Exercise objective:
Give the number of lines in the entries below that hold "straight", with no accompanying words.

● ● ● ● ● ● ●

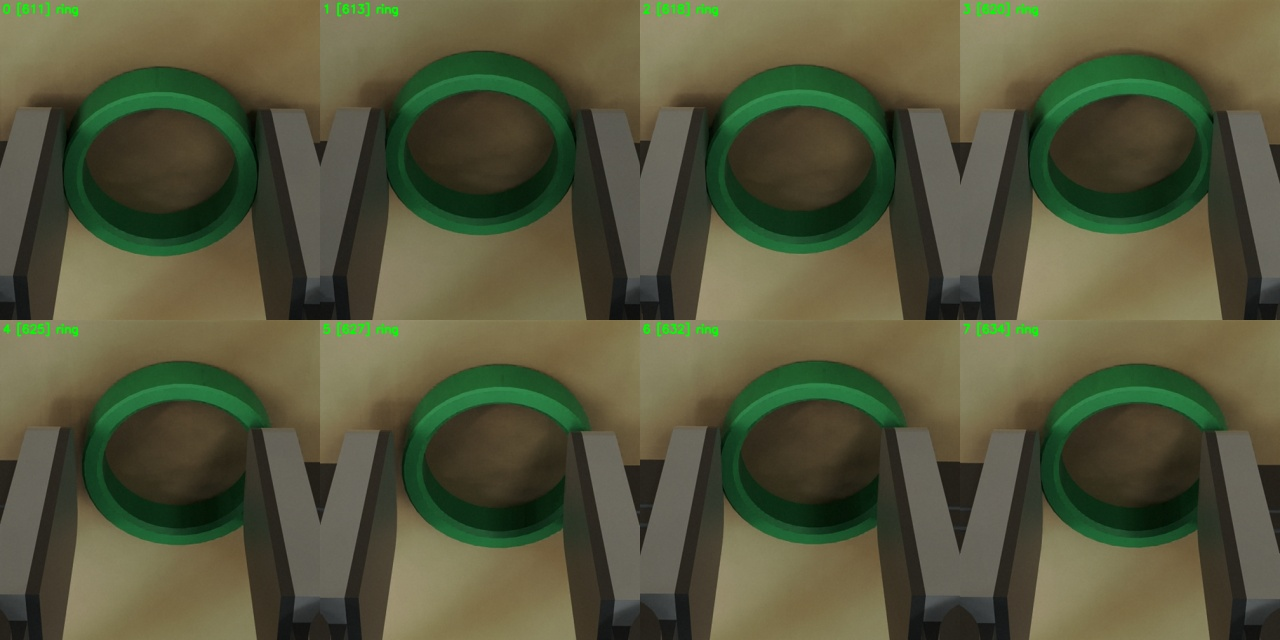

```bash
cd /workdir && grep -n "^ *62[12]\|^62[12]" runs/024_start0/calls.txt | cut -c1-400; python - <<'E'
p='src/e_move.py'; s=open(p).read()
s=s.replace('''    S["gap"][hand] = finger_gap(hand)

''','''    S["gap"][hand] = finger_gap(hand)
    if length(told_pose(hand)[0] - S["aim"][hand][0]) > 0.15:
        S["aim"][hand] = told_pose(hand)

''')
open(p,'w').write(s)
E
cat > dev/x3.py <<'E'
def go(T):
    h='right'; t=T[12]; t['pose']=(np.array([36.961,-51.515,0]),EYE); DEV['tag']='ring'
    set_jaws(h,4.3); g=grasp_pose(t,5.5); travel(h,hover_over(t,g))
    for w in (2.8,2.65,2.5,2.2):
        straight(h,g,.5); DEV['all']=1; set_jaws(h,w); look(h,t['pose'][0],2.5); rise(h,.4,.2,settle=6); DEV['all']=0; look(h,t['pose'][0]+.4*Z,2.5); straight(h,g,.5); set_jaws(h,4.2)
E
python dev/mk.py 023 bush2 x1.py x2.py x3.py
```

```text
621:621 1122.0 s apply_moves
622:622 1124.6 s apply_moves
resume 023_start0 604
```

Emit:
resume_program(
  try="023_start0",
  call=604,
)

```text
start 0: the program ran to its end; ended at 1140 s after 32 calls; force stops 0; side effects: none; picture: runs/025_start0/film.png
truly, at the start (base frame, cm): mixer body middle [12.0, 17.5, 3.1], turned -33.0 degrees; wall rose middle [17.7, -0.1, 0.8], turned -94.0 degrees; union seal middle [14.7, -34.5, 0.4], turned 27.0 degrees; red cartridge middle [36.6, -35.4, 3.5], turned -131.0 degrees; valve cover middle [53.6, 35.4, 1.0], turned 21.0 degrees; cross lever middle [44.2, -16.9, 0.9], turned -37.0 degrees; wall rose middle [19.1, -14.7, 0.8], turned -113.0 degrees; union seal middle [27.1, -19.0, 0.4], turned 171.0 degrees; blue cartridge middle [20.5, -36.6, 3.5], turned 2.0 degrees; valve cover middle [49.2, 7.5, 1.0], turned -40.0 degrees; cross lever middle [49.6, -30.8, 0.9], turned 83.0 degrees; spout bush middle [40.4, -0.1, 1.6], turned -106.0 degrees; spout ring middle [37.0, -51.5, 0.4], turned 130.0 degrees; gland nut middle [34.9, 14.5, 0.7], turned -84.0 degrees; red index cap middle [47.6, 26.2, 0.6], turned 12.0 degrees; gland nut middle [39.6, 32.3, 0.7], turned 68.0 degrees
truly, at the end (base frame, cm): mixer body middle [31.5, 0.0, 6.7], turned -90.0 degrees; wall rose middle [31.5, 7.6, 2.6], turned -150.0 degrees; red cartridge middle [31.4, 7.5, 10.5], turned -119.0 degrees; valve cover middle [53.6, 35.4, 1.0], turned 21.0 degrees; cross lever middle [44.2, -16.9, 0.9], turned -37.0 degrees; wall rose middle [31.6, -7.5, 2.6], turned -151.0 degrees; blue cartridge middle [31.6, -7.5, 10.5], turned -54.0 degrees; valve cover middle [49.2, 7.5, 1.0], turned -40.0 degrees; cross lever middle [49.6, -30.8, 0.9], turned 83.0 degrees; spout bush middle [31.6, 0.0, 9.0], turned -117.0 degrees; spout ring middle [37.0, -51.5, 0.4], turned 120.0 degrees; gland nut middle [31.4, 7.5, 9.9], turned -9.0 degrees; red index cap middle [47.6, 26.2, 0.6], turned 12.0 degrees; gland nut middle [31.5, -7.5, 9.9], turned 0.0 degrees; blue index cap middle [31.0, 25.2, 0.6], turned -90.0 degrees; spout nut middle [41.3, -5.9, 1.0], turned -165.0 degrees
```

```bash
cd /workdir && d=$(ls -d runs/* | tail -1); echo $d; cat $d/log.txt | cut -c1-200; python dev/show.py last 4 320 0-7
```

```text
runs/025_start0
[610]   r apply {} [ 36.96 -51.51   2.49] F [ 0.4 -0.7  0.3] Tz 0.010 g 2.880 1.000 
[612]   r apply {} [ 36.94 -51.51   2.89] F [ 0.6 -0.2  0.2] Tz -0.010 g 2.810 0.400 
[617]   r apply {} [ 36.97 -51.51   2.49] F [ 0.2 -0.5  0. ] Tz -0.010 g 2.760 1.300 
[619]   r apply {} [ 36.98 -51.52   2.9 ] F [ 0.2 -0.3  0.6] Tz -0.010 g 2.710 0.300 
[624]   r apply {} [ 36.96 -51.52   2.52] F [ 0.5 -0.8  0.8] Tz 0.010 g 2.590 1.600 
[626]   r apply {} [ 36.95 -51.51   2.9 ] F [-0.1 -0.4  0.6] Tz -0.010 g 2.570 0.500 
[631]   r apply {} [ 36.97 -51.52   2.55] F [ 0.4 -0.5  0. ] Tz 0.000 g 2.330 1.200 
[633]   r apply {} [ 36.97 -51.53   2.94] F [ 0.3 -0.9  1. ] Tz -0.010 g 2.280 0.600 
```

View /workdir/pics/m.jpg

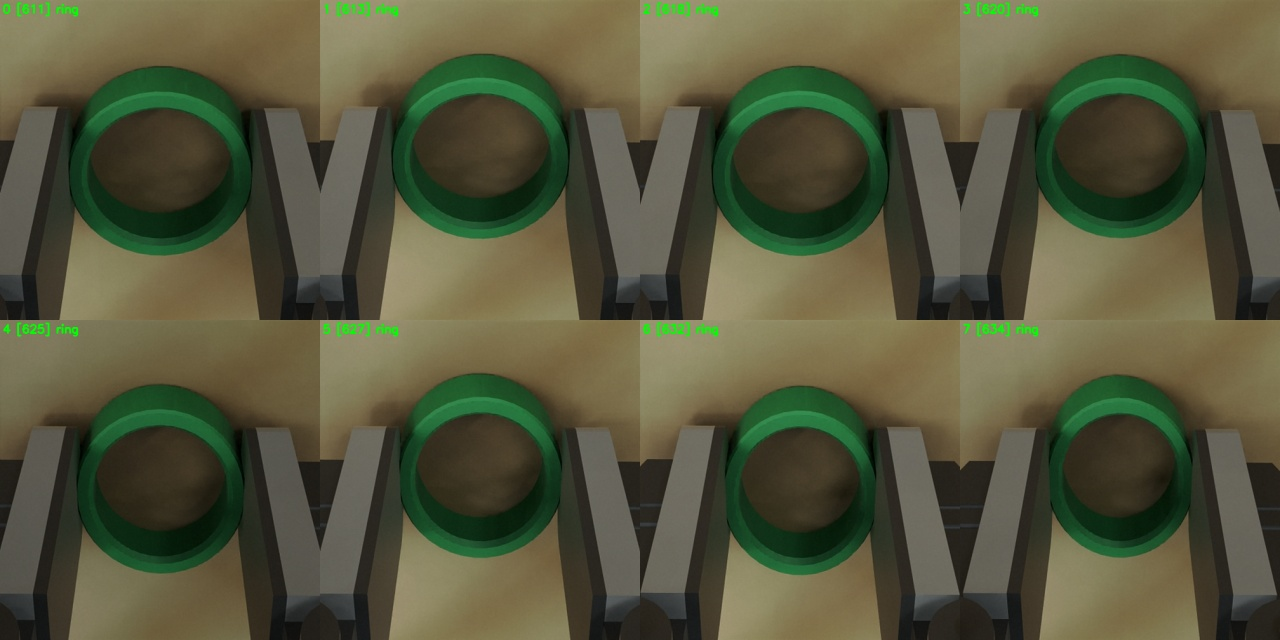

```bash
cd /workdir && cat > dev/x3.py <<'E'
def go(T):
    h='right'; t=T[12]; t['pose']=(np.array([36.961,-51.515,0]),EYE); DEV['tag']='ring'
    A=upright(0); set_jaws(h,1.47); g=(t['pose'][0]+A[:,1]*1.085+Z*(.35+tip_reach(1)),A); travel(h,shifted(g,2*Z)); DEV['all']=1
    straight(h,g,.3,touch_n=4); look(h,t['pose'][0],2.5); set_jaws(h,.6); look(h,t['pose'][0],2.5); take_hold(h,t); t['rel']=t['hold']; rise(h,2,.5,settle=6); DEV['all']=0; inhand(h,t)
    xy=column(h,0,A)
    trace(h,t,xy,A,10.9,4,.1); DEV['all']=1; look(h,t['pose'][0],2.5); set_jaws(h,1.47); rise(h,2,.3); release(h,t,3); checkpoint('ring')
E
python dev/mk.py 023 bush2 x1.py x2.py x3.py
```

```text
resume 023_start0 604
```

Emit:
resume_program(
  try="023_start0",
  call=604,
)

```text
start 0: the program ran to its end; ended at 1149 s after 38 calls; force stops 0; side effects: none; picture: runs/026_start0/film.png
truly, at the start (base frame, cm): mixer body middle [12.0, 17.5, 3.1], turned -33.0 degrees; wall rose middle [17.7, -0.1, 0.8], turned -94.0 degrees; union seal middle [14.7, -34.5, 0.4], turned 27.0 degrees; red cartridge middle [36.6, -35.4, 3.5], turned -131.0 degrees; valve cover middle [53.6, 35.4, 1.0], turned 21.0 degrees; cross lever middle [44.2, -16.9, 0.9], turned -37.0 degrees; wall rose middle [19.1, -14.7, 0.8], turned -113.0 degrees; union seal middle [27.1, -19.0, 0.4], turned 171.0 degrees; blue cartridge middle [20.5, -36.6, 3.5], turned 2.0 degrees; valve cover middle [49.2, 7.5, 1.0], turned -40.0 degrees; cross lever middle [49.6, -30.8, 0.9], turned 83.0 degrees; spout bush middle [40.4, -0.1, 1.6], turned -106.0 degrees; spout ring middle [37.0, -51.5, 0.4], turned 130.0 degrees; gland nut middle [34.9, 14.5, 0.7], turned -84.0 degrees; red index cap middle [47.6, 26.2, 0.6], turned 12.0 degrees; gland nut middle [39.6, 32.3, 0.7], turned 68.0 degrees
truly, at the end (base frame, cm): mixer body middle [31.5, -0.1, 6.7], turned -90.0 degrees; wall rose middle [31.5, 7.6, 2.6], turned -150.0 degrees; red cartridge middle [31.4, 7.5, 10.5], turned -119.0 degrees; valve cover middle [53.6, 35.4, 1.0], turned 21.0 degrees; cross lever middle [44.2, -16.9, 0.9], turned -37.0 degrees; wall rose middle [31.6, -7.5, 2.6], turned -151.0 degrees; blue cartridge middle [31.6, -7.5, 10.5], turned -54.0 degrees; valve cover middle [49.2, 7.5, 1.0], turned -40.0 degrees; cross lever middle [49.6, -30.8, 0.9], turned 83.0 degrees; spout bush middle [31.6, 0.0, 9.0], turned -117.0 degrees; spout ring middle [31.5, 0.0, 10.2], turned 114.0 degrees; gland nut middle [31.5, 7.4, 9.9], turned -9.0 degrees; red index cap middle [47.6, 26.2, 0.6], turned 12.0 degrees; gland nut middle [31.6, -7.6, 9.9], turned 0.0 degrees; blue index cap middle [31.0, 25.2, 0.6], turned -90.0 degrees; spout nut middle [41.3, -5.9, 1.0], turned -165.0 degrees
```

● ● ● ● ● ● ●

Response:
2